Earlier this year, in March, another Australia-based company, Mustang Resources, announced the discovery of high-grade graphite at its Caula project, also in Cabo Delgado. It underscored the “spectacular grades of up to 26% Total Graphite Carbon” that demonstrate the “potential for Caula to become a low-cost supplier to the lithium battery industry”. It is worth reminding that the listed shares of Mustang Resources jumped almost 10% on the Australian Stock Exchange on the day of the announcement.
Mustang Resources is developing its Montepuez Ruby Project, which consists in “world-class rubies which are expected to generate strong cash-flow for Mustang as sales ramp-up from the middle of 2017”, explains the mining company. Adding in its latest Investor Presentation, published at the beginning of May, that it was “on track” to post first revenues from sale of rough rubies at auction/tender in October 2017.
For its part, Syrah Resources, also based in Australia, is involved in the district of Balama, again in Cabo Delgado. The 110km2 concession (Balam Project) hosts the largest graphite ore reserves in the world. Another Australian group, Triton Minerals, holds eight exploration licenses in Mozambique, including three projects in Cabo Delgado (Balama North, Balama South and Ancuabe).
As a type of carbon which possesses conductive properties, graphite is mainly used in batteries and fuel cells and shows a growing importance in electronics as well. According to a special country report by the Economist – Intelligence Unit (EIU) in 2014, which confirmed that Balama was the largest graphite deposit in the world, its estimated reserves are 1.1 billion tonnes, containing “more natural graphite than all other known global deposits combined”. A third company, Metals of Africa, in June of that year, also obtained three licenses for exploration in the same area.

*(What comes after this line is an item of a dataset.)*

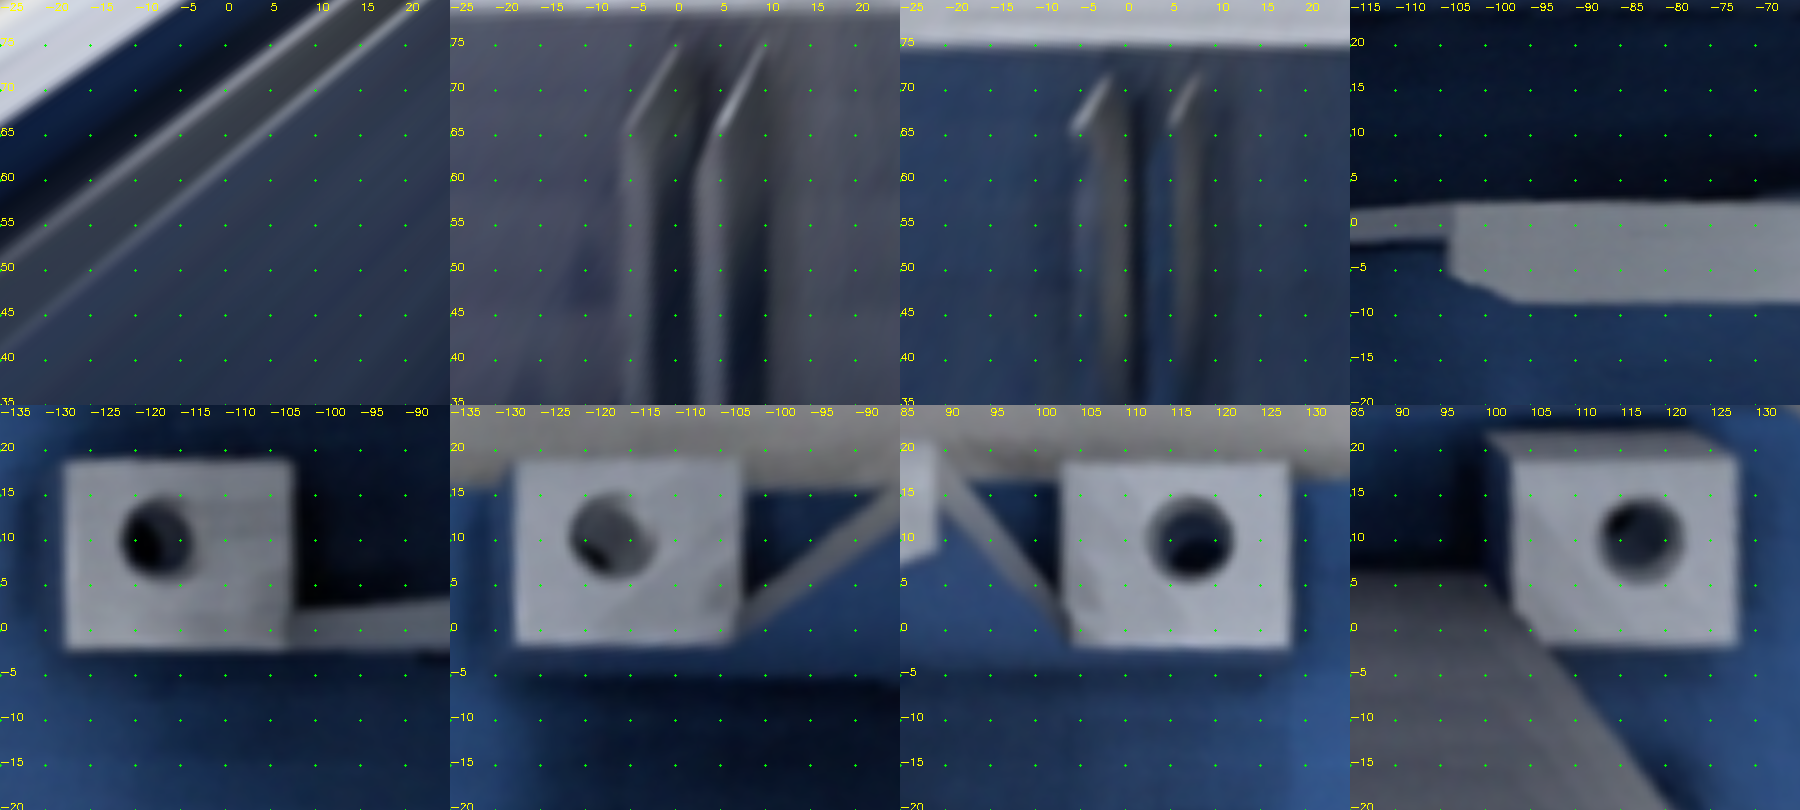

Consensus forecasts indicates that by 2020, “100,000 tonne per-year mines could open each year solely dedicated to electric cars and this market would not be filled”, predict experts from the specialized data platform Investor Intel. This explains why some observers call graphite the “new black gold”.
Titanium is also highly sought-after, its alloys being critical for the aerospace industry. Irish-based Kenmare Resources enjoys the Moma mineral sands mine concession, in Moma, in the province of Nampula, since late 2007. The mine produces 7% of the world’s ilmenite, which is one of the main sources of titanium metal and titanium dioxide for use as a white pigment in paint.
Finally, the success of companies focused on materials such as titanium and graphite will be highly dependent on the long-term development of technology, since materials allow many advanced and future technologies to function properly. “Although much more modest in scale than Mozambique’s booming coal mines, graphite projects are a reminder of the potential and diversity of the country’s mining assets”, explains the EIU. The potential of gems such as zircon lies in its application as an opacifier used in the decorative ceramics industry.